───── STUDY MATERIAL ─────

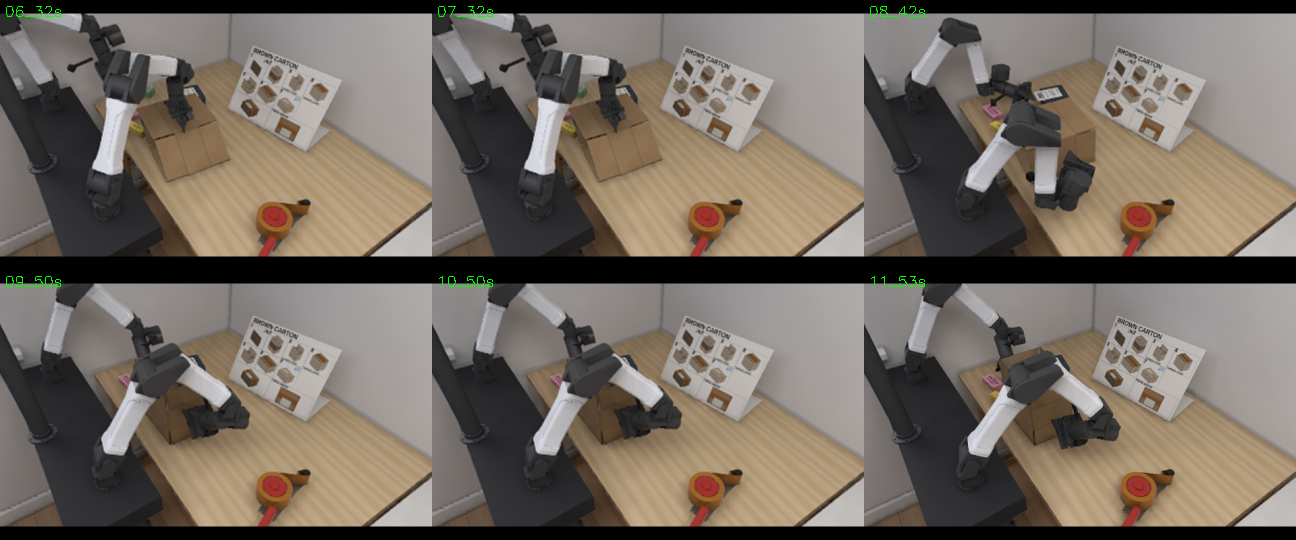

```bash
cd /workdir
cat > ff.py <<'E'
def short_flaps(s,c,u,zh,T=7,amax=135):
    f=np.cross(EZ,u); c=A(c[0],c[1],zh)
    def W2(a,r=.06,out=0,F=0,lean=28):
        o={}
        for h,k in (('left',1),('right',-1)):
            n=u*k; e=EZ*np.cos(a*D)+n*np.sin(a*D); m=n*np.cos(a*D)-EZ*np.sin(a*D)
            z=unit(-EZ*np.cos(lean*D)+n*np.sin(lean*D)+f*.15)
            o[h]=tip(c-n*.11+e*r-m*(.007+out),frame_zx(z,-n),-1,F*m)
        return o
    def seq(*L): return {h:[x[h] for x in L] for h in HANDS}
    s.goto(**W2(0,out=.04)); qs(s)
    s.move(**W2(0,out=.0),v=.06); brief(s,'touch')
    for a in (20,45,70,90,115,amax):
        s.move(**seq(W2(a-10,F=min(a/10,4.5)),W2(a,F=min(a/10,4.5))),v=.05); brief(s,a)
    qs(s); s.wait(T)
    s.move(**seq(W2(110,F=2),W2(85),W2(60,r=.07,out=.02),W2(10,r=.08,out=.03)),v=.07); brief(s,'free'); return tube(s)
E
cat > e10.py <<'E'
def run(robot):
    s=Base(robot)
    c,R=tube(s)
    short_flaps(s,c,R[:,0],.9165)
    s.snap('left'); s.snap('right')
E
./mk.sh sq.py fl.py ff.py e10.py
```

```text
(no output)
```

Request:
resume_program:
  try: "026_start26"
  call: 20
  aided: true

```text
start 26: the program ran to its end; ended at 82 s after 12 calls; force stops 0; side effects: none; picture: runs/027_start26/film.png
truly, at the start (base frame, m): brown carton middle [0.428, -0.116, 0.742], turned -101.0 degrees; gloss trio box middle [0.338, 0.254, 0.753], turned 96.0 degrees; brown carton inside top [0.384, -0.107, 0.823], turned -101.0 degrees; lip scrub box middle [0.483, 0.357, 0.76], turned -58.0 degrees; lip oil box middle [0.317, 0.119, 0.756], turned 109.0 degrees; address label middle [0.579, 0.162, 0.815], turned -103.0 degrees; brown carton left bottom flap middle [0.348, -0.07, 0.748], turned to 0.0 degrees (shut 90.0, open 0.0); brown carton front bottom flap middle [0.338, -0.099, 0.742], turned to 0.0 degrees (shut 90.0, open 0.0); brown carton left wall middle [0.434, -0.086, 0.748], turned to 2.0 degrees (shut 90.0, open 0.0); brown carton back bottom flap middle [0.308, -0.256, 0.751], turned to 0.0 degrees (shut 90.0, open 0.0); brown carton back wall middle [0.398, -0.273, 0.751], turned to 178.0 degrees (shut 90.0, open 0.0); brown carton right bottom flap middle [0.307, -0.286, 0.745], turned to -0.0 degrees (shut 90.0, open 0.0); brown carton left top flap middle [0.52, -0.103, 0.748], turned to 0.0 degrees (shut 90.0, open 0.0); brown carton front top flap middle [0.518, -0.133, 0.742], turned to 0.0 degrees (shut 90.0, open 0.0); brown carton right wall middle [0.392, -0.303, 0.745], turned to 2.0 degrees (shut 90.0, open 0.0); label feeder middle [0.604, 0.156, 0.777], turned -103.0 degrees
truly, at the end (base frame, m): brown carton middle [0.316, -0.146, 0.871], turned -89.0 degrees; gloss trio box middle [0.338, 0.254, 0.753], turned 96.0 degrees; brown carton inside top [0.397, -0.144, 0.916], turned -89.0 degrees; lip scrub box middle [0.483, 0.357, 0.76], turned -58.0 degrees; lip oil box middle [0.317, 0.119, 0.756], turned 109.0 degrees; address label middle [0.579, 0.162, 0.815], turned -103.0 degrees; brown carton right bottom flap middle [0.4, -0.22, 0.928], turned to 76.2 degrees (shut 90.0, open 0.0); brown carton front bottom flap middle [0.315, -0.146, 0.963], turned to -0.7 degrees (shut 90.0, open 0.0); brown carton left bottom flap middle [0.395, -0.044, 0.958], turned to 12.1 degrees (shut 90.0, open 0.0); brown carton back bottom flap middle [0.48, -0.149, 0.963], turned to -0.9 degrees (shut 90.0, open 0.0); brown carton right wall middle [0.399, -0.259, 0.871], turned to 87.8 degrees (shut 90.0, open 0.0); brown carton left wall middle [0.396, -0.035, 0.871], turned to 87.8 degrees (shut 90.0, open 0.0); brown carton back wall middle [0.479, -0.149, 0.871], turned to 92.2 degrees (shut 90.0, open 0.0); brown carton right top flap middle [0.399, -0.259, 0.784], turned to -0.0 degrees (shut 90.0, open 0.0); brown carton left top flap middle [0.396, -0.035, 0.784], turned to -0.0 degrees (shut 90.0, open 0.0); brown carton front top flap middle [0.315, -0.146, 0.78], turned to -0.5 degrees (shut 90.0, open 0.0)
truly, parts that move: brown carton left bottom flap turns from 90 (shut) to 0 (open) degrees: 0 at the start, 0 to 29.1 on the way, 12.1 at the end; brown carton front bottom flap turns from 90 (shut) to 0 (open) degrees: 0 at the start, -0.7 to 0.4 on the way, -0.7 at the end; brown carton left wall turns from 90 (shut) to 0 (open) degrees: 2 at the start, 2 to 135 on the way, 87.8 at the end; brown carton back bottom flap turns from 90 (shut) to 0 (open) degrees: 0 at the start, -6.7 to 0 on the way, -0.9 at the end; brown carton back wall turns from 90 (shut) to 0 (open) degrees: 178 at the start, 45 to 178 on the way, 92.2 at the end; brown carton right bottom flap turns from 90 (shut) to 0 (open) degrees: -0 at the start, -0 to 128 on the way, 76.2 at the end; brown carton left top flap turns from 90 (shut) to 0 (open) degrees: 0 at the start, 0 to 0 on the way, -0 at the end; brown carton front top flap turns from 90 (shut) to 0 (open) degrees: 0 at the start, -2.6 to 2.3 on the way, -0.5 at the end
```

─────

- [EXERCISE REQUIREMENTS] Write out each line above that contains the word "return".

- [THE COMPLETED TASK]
        return o
    def seq(*L): return {h:[x[h] for x in L] for h in HANDS}
    s.move(**seq(W2(110,F=2),W2(85),W2(60,r=.07,out=.02),W2(10,r=.08,out=.03)),v=.07); brief(s,'free'); return tube(s)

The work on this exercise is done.